Opinion
Case No. 1:16-cv-499
08-04-2016
ORDER GRANTING PLAINTIFF'S MOTION FOR DEFAULT JUDGMENT (Doc. 19)
This civil action is before the Court on Plaintiff's motion for default judgment. (Doc. 19). Defendants did not respond.
I. PROCEDURAL HISTORY
Plaintiff filed its complaint on April 27, 2016. (Doc. 1). Defendants Car Data 24/7, Inc., Gary Lindsey, and Sherry Lindsey were served with a copy of the summons and complaint on May 7, 2016. (Docs. 9-11). Pursuant to Federal Rule of Civil Procedure 12(a)(1)(A), Defendants were required to file and serve their answers no later than May 31, 2016. To date, no responsive pleadings have been filed or served. Accordingly, Plaintiff filed applications to enter default (Docs. 12-14), and on June 2, 2016, the Clerk properly entered default (Docs. 15-17). Subsequently, Plaintiff filed the instant motion for default judgment. (Doc. 19).
Plaintiff is a corporation organized and existing under the laws of the state of Ohio with its principal place of business in Monroe, Ohio. (Doc. 1 at ¶ 4).
Defendant Car Data 24/7, Inc., is a corporation organized and existing under the laws of the state of Florida with its principal place of business in Pompano Beach, Florida. (Doc. 1 at ¶ 5).

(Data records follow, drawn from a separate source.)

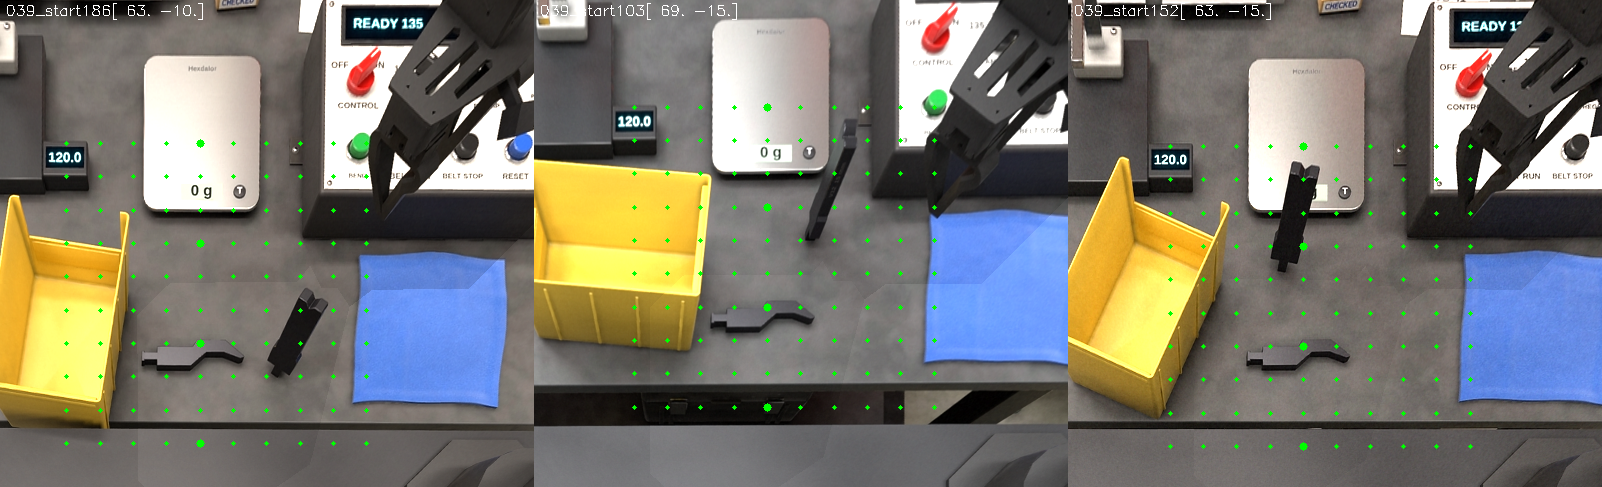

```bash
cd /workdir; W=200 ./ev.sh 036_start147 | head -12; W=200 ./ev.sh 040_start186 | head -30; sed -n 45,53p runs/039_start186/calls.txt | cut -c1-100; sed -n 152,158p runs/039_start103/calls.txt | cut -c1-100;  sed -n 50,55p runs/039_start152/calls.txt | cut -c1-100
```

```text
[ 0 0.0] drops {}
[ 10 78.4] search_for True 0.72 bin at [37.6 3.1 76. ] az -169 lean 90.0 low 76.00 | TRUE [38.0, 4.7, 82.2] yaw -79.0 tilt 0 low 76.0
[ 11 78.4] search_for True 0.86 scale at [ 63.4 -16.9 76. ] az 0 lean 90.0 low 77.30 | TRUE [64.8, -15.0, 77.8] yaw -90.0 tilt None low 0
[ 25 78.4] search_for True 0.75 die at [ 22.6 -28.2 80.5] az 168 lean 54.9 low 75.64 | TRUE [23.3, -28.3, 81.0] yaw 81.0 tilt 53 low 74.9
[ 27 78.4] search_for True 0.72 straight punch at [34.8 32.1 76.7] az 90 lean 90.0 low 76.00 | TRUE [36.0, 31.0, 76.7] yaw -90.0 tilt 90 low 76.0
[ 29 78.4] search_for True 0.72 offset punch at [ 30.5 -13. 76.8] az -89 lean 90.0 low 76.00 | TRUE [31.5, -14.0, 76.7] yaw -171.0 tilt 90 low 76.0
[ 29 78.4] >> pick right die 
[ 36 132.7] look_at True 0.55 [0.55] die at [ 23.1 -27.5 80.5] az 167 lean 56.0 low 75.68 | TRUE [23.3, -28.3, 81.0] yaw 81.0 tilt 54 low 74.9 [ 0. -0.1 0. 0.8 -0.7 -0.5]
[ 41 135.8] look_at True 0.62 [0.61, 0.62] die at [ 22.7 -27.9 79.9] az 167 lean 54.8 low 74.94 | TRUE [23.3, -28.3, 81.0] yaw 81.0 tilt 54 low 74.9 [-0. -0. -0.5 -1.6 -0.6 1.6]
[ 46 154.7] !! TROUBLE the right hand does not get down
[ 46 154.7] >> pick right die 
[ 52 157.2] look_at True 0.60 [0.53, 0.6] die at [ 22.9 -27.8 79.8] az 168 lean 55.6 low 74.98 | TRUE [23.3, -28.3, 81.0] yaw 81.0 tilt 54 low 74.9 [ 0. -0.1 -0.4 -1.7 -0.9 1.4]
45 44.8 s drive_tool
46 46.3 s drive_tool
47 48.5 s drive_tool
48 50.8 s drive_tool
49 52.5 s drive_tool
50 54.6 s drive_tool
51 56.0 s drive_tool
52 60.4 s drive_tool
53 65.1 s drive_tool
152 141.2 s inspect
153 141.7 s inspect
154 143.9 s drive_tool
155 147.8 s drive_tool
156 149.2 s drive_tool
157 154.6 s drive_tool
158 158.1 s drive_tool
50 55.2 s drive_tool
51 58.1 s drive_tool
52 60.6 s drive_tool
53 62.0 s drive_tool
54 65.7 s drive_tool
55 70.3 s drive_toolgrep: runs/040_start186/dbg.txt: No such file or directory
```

Defendants Gary and Sherry Lindsey are residents and citizens of Brevard County, Florida and are the owners of Car Data 24/7. (Doc. 1 at ¶ 6).
II. FACTUAL BACKGROUND
The parties entered into a written franchise agreement ("Franchise Agreement") which requires resolution of disputes by arbitration. (Doc. 1, Ex. A). Plaintiff initiated an arbitration proceeding against Defendants before the American Arbitration Association ("AAA"). (Doc. 1 at 2). Plaintiff and its parent corporation, Dealer Specialties, Inc., also sued Defendants in this Court for injunctive relief, which relief is exempt from the Franchise Agreement's arbitration clause. Dealer Specialties, Inc. v. Car Data 24/7, Inc., Case No. 1:15-cv-170 ("Federal Lawsuit"). Defendants alleged a counterclaim nearly identical to the claims raised in arbitration. (Doc. 1 at 2). This Court referred Defendants' claims to arbitration because the Franchise Agreement expressly states that "[i]f a question shall arise as to whether a dispute is governed by this clause, the determination of whether this clause applies to the disputed issue shall be determined by [the] Arbitrator in accordance with the rules of the AAA." (Case No. 1:15-cv-170, Doc. 27).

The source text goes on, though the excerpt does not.